宋知书抓住了她眼里转瞬即逝的失落,更加不明所以,“怎么,你觉得不能告诉师姐师兄?”
“?”
慕楠以为他是担心方才看那漂亮的狐妖被女主知道了去,他会缺少一份竞争力,想着她怅然一笑,十分笃定安慰他,“你放心,我不会告诉林姐姐的,我嘴巴可严了!”
得到她的回答宋知书燃起的杀意才得以降下,见天边泛起鱼肚白,街道旁已经有了百姓活动,他才发觉时辰已经过去许久。
“你最好是。
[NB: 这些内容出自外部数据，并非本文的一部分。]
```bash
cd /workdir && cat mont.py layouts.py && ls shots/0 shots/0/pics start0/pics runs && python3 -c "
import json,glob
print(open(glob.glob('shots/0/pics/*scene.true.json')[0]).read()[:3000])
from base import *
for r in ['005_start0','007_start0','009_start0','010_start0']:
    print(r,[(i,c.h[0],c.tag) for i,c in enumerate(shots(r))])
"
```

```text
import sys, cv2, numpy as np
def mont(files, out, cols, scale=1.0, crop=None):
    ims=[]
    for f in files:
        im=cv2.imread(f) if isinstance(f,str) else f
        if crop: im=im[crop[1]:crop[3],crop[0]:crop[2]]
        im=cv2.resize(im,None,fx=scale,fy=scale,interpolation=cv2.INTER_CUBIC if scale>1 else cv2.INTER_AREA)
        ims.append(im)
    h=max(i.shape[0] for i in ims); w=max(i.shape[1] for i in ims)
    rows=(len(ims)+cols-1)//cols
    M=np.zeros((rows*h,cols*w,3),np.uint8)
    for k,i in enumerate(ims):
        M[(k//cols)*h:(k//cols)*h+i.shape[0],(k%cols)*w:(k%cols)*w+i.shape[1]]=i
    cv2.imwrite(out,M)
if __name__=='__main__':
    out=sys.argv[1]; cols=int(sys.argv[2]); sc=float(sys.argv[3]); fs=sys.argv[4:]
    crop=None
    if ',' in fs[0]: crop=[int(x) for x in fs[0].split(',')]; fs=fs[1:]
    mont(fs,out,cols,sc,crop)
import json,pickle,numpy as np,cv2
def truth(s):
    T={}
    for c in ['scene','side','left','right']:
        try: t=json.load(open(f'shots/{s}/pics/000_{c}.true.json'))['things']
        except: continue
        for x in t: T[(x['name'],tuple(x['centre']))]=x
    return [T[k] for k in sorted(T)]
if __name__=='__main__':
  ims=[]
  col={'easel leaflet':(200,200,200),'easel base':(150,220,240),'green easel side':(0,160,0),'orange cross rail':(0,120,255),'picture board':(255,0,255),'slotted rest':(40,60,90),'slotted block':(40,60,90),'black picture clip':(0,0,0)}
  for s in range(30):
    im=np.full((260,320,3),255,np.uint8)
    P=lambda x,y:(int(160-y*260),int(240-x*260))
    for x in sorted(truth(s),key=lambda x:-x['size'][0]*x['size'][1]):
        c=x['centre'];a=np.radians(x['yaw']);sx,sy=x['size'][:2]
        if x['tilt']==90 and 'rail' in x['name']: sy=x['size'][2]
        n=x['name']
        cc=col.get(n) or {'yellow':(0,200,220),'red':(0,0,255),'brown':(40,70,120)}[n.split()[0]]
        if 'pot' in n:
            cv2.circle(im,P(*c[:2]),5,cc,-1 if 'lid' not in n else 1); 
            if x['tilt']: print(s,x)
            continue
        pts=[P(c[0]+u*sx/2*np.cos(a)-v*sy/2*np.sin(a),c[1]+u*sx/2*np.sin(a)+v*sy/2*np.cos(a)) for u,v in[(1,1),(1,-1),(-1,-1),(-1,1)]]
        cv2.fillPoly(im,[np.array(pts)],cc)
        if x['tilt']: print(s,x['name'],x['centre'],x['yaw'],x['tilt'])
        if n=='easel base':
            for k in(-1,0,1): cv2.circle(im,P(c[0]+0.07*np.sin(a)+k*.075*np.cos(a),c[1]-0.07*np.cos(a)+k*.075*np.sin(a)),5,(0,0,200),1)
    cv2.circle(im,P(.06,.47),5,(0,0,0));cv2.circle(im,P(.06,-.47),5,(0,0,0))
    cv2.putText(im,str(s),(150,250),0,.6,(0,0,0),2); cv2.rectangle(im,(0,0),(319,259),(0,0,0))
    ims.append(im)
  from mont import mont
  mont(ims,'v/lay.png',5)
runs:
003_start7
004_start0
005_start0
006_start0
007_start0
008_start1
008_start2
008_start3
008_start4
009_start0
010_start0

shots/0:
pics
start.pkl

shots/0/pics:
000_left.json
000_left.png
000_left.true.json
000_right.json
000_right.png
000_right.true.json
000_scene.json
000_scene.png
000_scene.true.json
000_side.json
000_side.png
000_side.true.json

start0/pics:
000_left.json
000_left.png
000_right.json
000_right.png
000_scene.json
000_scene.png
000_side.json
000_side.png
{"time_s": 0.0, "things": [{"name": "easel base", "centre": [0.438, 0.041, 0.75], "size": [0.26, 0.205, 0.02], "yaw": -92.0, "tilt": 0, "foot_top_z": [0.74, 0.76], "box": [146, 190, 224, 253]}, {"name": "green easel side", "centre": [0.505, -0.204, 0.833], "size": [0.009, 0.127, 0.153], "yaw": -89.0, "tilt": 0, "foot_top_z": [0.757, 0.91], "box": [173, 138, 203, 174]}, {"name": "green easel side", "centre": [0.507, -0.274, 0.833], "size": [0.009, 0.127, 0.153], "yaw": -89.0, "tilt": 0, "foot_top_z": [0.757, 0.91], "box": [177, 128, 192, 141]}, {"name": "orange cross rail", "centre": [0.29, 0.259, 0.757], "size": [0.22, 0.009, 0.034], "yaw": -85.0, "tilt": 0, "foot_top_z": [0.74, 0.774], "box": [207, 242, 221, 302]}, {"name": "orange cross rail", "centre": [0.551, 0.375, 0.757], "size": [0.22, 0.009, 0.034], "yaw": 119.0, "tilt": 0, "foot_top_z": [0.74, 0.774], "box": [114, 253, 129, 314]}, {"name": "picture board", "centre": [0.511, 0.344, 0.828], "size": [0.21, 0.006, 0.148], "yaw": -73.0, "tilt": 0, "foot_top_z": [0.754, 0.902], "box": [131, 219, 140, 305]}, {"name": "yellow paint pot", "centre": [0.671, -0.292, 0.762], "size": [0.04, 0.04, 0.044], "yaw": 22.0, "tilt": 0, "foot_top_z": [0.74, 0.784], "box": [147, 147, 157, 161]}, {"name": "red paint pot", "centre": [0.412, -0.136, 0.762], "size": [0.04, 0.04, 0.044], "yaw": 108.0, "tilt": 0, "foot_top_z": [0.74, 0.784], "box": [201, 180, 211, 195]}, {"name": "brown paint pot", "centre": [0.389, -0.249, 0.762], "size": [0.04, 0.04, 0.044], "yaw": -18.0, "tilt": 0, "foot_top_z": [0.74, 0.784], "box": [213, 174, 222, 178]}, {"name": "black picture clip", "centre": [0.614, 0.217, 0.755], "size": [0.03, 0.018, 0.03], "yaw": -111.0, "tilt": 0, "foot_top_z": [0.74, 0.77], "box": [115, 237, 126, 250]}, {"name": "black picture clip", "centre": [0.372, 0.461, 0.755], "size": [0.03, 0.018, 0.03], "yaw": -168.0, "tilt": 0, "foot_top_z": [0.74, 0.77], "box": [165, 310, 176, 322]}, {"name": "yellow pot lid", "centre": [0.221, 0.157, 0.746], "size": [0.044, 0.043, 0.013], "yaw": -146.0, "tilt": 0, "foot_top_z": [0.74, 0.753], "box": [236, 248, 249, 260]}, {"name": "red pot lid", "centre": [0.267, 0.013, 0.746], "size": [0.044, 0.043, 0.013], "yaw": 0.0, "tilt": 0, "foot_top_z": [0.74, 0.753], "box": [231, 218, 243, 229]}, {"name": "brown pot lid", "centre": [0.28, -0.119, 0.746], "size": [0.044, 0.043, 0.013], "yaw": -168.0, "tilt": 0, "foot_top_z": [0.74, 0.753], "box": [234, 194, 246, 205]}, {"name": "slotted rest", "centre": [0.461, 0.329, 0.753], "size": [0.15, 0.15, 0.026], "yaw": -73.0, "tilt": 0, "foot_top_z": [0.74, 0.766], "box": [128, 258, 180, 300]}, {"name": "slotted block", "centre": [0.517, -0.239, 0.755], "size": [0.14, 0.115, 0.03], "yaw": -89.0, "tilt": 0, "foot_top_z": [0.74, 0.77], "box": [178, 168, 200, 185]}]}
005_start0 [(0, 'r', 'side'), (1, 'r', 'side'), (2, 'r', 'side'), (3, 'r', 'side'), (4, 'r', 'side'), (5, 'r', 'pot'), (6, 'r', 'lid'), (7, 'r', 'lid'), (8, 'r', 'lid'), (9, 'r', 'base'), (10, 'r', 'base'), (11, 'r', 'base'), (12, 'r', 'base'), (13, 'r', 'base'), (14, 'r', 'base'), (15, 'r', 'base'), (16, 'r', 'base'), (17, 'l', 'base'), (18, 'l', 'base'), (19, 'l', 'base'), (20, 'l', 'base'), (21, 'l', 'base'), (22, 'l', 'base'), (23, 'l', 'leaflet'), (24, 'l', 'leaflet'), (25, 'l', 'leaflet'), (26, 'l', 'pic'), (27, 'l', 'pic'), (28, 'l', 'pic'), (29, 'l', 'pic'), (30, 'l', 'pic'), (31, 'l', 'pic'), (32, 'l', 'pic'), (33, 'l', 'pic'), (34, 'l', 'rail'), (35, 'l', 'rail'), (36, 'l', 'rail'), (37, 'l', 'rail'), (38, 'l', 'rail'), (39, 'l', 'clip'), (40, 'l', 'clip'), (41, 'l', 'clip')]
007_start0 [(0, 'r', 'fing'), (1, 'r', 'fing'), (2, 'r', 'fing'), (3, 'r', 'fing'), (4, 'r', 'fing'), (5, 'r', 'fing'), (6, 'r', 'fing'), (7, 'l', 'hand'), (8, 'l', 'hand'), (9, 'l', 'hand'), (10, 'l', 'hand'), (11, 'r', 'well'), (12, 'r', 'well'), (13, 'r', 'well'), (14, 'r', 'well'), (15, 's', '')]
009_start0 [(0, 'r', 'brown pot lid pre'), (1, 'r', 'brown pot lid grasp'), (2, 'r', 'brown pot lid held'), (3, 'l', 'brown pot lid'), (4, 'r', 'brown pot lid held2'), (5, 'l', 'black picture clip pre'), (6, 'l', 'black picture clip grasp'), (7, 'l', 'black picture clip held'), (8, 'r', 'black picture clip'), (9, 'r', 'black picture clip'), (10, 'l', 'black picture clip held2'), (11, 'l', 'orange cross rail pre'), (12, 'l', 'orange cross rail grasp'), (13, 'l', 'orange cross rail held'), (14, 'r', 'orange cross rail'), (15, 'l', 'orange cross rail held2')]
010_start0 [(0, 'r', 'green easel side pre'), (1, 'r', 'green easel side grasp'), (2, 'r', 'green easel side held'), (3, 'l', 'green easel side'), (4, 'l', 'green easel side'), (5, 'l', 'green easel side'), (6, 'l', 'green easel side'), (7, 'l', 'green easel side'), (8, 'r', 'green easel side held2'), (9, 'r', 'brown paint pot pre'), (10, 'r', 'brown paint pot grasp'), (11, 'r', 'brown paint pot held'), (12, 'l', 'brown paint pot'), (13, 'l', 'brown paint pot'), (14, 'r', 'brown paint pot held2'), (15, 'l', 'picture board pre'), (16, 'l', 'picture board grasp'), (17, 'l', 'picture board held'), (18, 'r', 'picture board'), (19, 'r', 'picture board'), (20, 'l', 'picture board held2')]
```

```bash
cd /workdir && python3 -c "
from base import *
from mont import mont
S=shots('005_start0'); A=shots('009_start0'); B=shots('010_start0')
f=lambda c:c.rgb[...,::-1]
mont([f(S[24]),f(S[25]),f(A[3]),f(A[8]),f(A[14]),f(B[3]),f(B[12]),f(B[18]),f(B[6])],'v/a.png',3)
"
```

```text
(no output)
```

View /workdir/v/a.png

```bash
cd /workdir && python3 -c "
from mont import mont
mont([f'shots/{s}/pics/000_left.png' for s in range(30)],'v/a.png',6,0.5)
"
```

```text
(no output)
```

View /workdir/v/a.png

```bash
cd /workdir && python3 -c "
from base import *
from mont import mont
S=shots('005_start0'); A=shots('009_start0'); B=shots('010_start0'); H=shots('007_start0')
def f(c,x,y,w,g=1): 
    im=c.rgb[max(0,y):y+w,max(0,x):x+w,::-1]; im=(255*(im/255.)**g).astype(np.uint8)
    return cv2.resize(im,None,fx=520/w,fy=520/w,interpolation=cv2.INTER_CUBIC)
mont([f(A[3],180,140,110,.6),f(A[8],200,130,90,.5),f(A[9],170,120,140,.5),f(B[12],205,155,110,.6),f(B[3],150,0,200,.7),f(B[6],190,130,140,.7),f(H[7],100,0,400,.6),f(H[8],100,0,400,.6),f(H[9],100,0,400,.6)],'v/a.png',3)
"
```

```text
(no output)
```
”他淡淡的警告。
“你最好是!”慕楠趁着他走远,悄悄的学起了他的语气,在他的背后张牙舞爪。
却不曾多想,常年习武,灵力极好的宋知书怎么会听不见她这两声。后者只是默默勾起唇角,眼底泛起一丝兴味。
她居然不怕自己身上带有魔气?她甚至不感到奇怪...真是新奇。
因为宋知书他们常年辟谷,已经不需要进食,但慕楠只是普通人,受不了饿肚子的感觉。只能让他们先讨论个一时半伙儿,自己端着一叠糕点在角落进食。
不过与他们的惊心动魄不同,宁府倒是没有什么妖魔鬼怪,只是有很多符咒,贴的满院都是,仿佛在害怕又或是在镇压什么。
说到这里,慕楠吞下了粉嫩嫩的桃花糕,端起桌上的茶盏一饮而尽,缓缓道,“这女鬼...这狐妖嘴里唱着一段曲儿,我听了下是叫做临江驿。”
“临江驿?”
在座四人都是些修仙之徒,常年居于深山之上的天命宗,自然对这种民间戏曲故事不大熟悉。
见他们目光灼灼,慕楠干脆放下小碟子,接着道,“这临江驿讲的是一个负心汉的故事,这张翠鸾本是崔通的妻子,奈何这崔通为了权势抛弃糟糠之妻,另娶他人。我想她既然会这样唱着,想必也是在斥责将她生生抛弃的那名男子。”